“I don’t want to get old and decrepit!” Have you ever said or heard this? Or there’s this quote by Hunter S. Thompson; “Life should not be a journey to the grave with the intention of arriving safely in a pretty and well-preserved body, but rather to skid in broadside in a cloud of smoke, thoroughly used up, totally worn out, and loudly proclaiming “Wow! What a Ride!”.
Based on what’s going on around us, these are fair statements. There are way too many elderly folks limited by their poor health and lack of strength and mobility. But what if you could live a long life with great cognition, mobility, strength, flexibility, balance, and emotional and spiritual health? That’s the ride I want to be on.
Our life expectancy and the quality of that life are impacted by our habits and lifestyle choices. Over 65% of deaths today are due to lifestyle diseases, in other words, due to the choices that we make. Let that one sink in. Can’t we just make better choices? Easier said than done. Making better choices and changing habits can be a challenge for many of us. If it were easy, there would be lots more people living well into their 80s, 90s or even 100s+. Not just living a long time, but living healthy, productive, long lives. The goal here is quality, not just quantity.
It’s time to take matters into your own hands so that you can set yourself up for a fighting chance to achieve healthy longevity! First, it’s important for you to understand the difference between your chronological age and your biological age. Your chronological age is based on how many years you have lived. You have no control over this. Your biological age is based on how old your cells are. This one can be impacted by your choices and your lifestyle, good or bad.
One way to measure your biological age is by testing your telomere length. I don’t think the testing is necessary, but some find it helpful in order to track progress. With conflicting evidence, the jury is still out on the effectiveness of the testing. You don’t need to know the state of yours to take steps to lengthen them. Track your progress by how you feel.
OK, what the heck is a telomere? It’s the protective end caps on our chromosomes somewhat like the cap on the end of a shoelace. It protects them from damage or aging. As cells divide, which they do every second of your life, the telomeres will naturally shorten over time which leads to aging and age-related conditions. Your lifestyle choices can certainly speed up or slow down this process.
Here are 7 steps you can take to lengthen yours and improve your quality of life now and as you enter your golden years.
1. Employ a Positive Mindset Practice Gratitude. Journal positive affirmations. Live with purpose. Surround yourself with a like-minded community, friends, and family. Focus on the good. Focus on the positive. Have fun, laugh and play.
2. Flood Your Body with Good Nutrition Eat an anti-inflammatory diet and maintain a healthy weight. Avoid refined sugar, grain, vegetable oil and processed food. Avoid smoking and minimize alcohol. Eat a healthy balance of macronutrients. We all have different needs, but you need enough protein to maintain your muscle mass and avoid sarcopenia (loss of muscle tissue as a natural part of the aging process). According to Dr. Gabrielle Lyon (a functional medicine physician specializing in Muscle-Centric Medicine), the recommended daily allowance for younger and middle-aged adults is 1.2 grams per kilogram of protein per day. For the elderly, she recommends 1.6 to 2.2 grams per kilogram per day for optimal health. Ample healthy fats will support brain health. Lower carbohydrates (typically 150 or less) to manage your sugar and insulin levels. Intermittent fasting is a great tool too, with a minimum of 12/12 (eating/fasting). Read more on intermittent fasting here.

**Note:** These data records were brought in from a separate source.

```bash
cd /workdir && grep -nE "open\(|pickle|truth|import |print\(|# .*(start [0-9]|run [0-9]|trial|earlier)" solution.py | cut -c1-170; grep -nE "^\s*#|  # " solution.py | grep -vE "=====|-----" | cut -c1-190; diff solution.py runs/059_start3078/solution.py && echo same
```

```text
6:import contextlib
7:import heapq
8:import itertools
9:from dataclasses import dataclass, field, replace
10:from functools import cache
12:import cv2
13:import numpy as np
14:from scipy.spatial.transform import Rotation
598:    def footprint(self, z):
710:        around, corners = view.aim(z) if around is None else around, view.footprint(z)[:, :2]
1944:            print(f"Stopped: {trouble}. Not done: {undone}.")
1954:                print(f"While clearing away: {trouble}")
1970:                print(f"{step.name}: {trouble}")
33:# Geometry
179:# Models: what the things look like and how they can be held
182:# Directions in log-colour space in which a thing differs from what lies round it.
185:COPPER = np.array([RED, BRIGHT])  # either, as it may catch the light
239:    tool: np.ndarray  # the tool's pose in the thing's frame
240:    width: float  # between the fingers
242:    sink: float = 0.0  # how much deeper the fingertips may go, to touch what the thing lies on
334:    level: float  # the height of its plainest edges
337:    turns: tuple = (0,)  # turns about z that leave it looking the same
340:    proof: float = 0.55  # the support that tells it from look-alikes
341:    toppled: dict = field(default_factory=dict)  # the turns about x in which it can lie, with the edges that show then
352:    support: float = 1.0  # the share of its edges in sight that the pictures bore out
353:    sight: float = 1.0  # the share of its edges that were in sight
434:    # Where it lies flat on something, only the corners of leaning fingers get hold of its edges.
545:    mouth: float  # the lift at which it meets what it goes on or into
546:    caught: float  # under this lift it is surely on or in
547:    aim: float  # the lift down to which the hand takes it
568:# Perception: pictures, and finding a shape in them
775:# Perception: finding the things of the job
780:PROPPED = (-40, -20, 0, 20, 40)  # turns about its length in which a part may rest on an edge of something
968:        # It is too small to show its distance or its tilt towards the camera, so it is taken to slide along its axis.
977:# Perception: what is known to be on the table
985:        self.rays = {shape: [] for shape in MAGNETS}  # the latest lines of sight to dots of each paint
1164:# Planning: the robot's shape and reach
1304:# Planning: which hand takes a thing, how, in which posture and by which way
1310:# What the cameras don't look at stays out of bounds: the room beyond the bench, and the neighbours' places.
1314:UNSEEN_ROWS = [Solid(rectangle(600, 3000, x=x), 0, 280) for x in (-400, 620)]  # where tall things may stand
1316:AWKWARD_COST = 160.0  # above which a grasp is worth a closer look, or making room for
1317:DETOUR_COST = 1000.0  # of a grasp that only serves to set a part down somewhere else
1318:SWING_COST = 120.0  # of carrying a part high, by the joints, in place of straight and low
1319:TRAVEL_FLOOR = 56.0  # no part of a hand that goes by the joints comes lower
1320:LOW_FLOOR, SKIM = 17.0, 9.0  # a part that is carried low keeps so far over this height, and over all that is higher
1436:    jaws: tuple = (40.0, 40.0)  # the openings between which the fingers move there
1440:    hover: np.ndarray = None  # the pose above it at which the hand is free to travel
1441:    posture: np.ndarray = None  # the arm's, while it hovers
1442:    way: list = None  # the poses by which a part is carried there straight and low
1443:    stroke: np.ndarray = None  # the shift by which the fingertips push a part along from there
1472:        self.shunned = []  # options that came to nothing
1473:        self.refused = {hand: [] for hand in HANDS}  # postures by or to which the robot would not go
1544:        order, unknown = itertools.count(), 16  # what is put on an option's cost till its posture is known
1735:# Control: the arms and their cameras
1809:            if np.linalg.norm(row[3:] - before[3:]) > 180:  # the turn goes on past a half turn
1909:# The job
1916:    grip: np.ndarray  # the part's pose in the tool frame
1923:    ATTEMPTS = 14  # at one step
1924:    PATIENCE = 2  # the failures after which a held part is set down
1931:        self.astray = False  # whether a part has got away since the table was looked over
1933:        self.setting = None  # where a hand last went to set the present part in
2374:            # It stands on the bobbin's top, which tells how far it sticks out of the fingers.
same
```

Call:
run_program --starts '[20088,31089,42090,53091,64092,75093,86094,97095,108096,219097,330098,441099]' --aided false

3. Manage Stress Be mindful. Practice yoga, deep breathing, meditation, grounding or the Emotional Freedom Technique. Disconnect and walk in nature.
4. Get Quality Sleep A good night’s sleep starts as soon as you wake up. Get morning sunlight exposure to reset your internal body clock. Develop a bedtime routine. Avoid excessive artificial light and digital stimulation after dark. Install f.lux on your mobile phones and computers to reduce the amount of blue light emitted by your screens or use blue-blocking glasses.
5. Do Functional Body Movement Exercises Move your body frequently by walking, dancing, swimming or doing whatever you enjoy. You can’t out-exercise a sedentary lifestyle. Do bodyweight exercises for lean muscle mass and to metabolize fat. Occasionally get your heart rate up by sprint workouts which can be done in as little as 4 minutes. These can be adapted to your fitness level.
6. Keep Your Brain Fit Your brain is a muscle, exercise it. Engage in creative and intellectual activities to nurture your mental health and overall well being such as puzzles, crosswords, Sudoku, play an instrument, learn a foreign language, or pick up a new hobby. Try to learn something new every day.
7. Minimize Toxic Exposure Filter your air and water. Ensure your food sources, and body care and cleaning products are as chemical and toxin-free as possible. Support your body’s ability to detox by staying hydrated, dry brushing, rebounding, infrared saunas or cold showers.
Now go out there and make good choices! Your grandkids will thank you.